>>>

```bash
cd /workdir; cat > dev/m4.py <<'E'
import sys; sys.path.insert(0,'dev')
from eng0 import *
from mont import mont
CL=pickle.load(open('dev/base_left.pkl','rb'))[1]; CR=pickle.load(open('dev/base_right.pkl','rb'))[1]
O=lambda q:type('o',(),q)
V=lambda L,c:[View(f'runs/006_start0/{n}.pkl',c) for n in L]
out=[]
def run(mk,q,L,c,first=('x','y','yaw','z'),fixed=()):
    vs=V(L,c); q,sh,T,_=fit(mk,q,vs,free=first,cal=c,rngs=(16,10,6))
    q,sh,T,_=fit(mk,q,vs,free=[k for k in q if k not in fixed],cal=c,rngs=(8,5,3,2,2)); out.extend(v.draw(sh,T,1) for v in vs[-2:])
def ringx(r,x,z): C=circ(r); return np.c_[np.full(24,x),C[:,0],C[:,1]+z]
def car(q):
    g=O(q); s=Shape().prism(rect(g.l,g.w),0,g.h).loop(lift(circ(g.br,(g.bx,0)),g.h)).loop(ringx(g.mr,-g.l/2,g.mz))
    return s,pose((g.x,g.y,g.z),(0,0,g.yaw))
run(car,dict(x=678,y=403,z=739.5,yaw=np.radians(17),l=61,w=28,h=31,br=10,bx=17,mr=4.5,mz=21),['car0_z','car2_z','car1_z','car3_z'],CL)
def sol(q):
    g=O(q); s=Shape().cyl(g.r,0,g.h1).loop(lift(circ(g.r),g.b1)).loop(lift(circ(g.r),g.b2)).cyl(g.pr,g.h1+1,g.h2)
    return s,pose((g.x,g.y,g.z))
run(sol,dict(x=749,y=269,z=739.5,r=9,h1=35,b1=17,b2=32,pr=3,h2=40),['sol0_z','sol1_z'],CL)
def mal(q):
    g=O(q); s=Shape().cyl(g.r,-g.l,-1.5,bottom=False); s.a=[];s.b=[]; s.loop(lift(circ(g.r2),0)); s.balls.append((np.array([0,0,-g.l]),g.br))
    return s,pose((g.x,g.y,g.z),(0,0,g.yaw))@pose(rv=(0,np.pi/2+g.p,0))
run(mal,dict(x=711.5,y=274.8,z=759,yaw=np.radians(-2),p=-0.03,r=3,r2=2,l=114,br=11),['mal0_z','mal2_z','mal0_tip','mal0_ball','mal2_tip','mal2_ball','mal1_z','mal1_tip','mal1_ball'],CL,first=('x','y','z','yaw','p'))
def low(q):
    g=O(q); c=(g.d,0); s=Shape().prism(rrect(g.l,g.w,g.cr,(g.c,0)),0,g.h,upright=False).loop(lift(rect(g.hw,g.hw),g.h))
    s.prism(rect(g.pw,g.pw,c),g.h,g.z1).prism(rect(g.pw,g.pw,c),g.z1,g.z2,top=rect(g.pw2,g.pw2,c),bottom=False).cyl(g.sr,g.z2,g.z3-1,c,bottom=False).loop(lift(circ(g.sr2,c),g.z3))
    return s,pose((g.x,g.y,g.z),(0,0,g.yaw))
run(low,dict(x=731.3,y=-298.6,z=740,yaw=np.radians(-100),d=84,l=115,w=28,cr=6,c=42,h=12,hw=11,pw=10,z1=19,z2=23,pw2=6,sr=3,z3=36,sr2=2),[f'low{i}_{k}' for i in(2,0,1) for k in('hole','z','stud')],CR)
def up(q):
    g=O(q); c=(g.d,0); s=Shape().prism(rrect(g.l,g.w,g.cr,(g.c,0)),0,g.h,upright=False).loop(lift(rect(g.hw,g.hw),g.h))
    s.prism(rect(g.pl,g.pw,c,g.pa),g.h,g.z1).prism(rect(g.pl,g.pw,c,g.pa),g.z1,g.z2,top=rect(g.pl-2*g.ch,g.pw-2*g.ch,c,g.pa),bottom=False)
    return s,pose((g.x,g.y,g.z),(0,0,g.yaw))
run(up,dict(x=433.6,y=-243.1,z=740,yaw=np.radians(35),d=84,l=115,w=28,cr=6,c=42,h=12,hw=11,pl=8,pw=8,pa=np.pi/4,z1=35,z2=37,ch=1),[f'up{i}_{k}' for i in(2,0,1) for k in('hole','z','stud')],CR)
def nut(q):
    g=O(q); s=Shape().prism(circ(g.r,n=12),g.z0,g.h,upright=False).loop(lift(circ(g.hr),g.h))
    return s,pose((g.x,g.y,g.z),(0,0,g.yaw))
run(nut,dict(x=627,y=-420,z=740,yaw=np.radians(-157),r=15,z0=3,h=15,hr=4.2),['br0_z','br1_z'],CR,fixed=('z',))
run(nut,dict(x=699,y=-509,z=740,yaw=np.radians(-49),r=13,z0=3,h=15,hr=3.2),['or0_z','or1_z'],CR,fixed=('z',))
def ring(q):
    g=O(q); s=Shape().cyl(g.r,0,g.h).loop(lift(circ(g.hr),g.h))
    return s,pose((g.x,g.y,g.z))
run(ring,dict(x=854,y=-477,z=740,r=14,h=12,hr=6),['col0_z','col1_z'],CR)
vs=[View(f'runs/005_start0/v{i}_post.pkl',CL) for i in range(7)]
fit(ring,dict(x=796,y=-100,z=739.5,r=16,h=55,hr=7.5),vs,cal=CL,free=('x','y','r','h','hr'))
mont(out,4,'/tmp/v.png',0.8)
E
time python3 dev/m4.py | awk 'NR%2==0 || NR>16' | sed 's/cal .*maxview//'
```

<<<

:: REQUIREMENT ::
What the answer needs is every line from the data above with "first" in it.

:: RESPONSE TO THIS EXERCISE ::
def run(mk,q,L,c,first=('x','y','yaw','z'),fixed=()):
    vs=V(L,c); q,sh,T,_=fit(mk,q,vs,free=first,cal=c,rngs=(16,10,6))
run(mal,dict(x=711.5,y=274.8,z=759,yaw=np.radians(-2),p=-0.03,r=3,r2=2,l=114,br=11),['mal0_z','mal2_z','mal0_tip','mal0_ball','mal2_tip','mal2_ball','mal1_z','mal1_tip','mal1_ball'],CL,first=('x','y','z','yaw','p'))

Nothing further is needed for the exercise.